基本的には、施策の実施前と実施後で測定することですね。これは人事としてデータを取っておきたいというのもありますが、アンケートの回答者にとっても、施策を通して自分自身が何をやってきたのか、腹落ちにつながるという側面もあります。そういう意味で、本人のその後にもつながるような形でアンケート設計ができるといいのではないかと思います。(坂爪氏)

株式会社デンソー 生産革新センター 生産革新企画部 統括企画室 人財組織課
石原 香氏
大学卒業後、デンソーへ入社。海外拠点における生産技術教育の講師育成をはじめ、グローバル会議の運営や働き方変革、オフィス改革など幅広い業務に従事。2018年より、技術系新人採用の生産技術コースを立ち上げ、現在まで主に生産技術人財のリクルーティング・タレントマネジメントを担当。

株式会社デンソー 生産技術部 生産システム戦略室
山本 もと子氏
College of Eastern Utah、横浜国立大学経営学部卒業後、豊田自動織機入社。事業企画、同行秘書等に従事。リクルートエージェントへ転職し、転職をサポート。出産を機に退職。2018年から、デンソーにて自動車部品製造で培ってきたモノづくりのノウハウを体系化した「Lean AutomationⓇ」の社内外への展開と、生産技術者の人材育成を担当。

法政大学 キャリアデザイン学部 教授
坂爪 洋美氏
慶應大学文学部卒業後、株式会社リクルート人材センター(現:リクルート・キャリア)での勤務を経て、慶應義塾大学大学院経営管理研究科にて2003年博士(経営学)を取得。和光大学を経て、2015年4月より現職。専門は組織行動論。主たる研究テーマは、多様化した働き方の下での管理職のマネジメントのあり方。近著に「管理職の役割」(共著:中央経済社)。

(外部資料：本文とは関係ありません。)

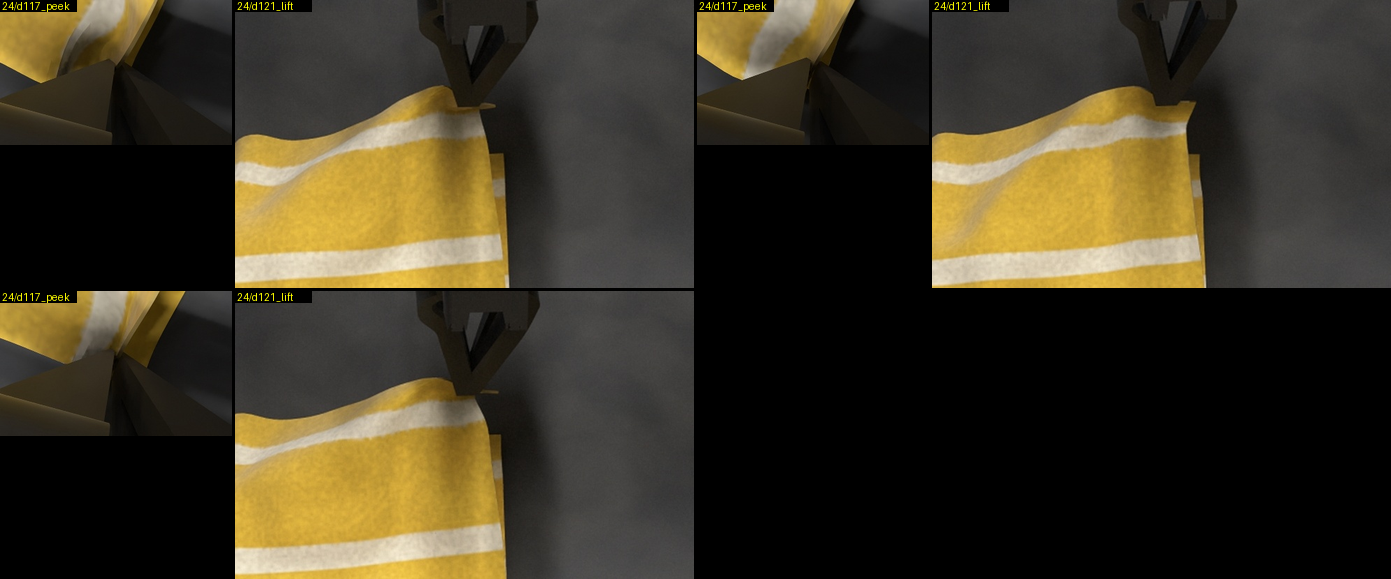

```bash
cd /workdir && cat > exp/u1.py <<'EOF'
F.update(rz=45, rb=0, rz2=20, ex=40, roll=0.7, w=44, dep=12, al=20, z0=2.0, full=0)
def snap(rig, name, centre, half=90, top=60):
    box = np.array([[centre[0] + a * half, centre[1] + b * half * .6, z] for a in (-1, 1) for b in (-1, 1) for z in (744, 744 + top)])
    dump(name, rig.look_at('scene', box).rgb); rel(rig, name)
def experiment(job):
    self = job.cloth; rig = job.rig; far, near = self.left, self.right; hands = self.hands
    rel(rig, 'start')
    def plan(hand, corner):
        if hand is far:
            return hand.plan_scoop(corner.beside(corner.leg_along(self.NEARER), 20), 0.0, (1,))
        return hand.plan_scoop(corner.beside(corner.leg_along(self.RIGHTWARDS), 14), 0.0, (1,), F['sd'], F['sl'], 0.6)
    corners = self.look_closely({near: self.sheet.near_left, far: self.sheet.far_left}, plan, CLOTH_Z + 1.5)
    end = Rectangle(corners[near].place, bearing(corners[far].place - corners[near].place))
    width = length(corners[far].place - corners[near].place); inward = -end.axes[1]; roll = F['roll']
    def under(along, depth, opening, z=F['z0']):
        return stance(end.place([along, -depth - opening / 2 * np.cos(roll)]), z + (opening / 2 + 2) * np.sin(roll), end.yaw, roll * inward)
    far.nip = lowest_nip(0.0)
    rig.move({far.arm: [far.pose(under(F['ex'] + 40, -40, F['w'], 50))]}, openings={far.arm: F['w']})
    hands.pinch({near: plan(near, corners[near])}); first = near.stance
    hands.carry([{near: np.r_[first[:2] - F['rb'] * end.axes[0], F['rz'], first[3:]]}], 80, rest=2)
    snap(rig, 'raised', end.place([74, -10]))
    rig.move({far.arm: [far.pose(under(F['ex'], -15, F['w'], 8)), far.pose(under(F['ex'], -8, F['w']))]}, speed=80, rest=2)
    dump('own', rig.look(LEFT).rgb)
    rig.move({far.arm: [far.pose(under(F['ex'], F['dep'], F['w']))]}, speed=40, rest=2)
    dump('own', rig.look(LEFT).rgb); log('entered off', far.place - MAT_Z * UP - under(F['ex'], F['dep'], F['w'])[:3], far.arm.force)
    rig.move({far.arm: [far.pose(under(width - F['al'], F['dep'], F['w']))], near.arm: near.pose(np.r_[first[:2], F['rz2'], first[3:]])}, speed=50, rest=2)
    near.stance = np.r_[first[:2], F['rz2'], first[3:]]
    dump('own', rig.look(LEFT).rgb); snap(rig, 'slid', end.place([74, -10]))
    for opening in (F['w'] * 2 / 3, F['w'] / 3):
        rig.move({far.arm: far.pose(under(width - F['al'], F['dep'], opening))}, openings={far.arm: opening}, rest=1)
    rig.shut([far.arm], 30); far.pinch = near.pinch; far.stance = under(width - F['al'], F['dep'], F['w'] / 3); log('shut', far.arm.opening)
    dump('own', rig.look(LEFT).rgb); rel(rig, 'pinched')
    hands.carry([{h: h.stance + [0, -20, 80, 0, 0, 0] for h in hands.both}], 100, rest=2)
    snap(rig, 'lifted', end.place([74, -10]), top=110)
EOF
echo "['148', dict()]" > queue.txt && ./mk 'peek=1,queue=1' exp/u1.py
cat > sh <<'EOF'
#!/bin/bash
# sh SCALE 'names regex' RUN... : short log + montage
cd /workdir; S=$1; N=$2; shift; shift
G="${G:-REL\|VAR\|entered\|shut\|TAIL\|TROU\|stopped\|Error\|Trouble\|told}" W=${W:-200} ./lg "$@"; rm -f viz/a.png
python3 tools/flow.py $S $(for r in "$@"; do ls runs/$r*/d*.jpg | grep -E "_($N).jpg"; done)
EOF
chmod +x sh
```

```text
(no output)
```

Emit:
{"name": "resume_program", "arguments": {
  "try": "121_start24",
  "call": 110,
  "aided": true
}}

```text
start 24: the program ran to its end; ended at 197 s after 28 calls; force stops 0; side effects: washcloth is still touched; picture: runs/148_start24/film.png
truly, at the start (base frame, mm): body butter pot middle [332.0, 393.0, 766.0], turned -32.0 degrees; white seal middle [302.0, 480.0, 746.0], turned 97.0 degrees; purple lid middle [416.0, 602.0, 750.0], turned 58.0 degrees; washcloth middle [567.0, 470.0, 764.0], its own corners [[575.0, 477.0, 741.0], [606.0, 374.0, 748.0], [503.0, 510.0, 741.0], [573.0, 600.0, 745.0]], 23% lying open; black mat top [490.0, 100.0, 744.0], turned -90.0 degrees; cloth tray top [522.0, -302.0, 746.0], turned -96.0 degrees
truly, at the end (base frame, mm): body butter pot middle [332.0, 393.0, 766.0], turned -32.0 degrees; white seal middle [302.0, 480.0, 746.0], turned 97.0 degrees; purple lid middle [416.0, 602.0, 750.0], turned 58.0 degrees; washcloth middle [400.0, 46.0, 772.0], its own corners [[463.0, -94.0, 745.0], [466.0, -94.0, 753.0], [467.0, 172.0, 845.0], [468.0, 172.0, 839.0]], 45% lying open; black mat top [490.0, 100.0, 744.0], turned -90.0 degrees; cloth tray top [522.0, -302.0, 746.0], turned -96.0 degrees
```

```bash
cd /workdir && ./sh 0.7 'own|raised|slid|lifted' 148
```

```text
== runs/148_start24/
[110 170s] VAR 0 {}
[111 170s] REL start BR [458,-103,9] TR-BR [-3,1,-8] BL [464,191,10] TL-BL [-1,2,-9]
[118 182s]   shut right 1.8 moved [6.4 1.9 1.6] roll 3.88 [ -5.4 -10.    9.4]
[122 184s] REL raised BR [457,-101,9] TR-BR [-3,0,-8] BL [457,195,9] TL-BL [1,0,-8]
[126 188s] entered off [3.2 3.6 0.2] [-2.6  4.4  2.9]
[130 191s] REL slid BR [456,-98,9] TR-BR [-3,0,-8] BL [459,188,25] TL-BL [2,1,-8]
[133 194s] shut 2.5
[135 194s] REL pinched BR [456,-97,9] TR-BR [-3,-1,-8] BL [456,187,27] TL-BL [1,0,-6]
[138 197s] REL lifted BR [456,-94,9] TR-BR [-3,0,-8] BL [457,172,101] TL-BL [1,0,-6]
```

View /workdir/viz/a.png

Crafting Leaders & Management 代表
西畑 慎也氏
大学卒業後、株式会社デンソーで、生産技術や組織マネジメントの実践経験を積む。国内外の製造拠点統括として、生産体制強化や製造基盤構築を推進し、事業戦略を実行。その後、人材育成と組織開発を担当し、個々人のキャリア形成と事業成果を両立する仕組みを構築。2023年に独立し、多様な人々との経験を通じて得た学びを活かし、未来を創造する支援を行う。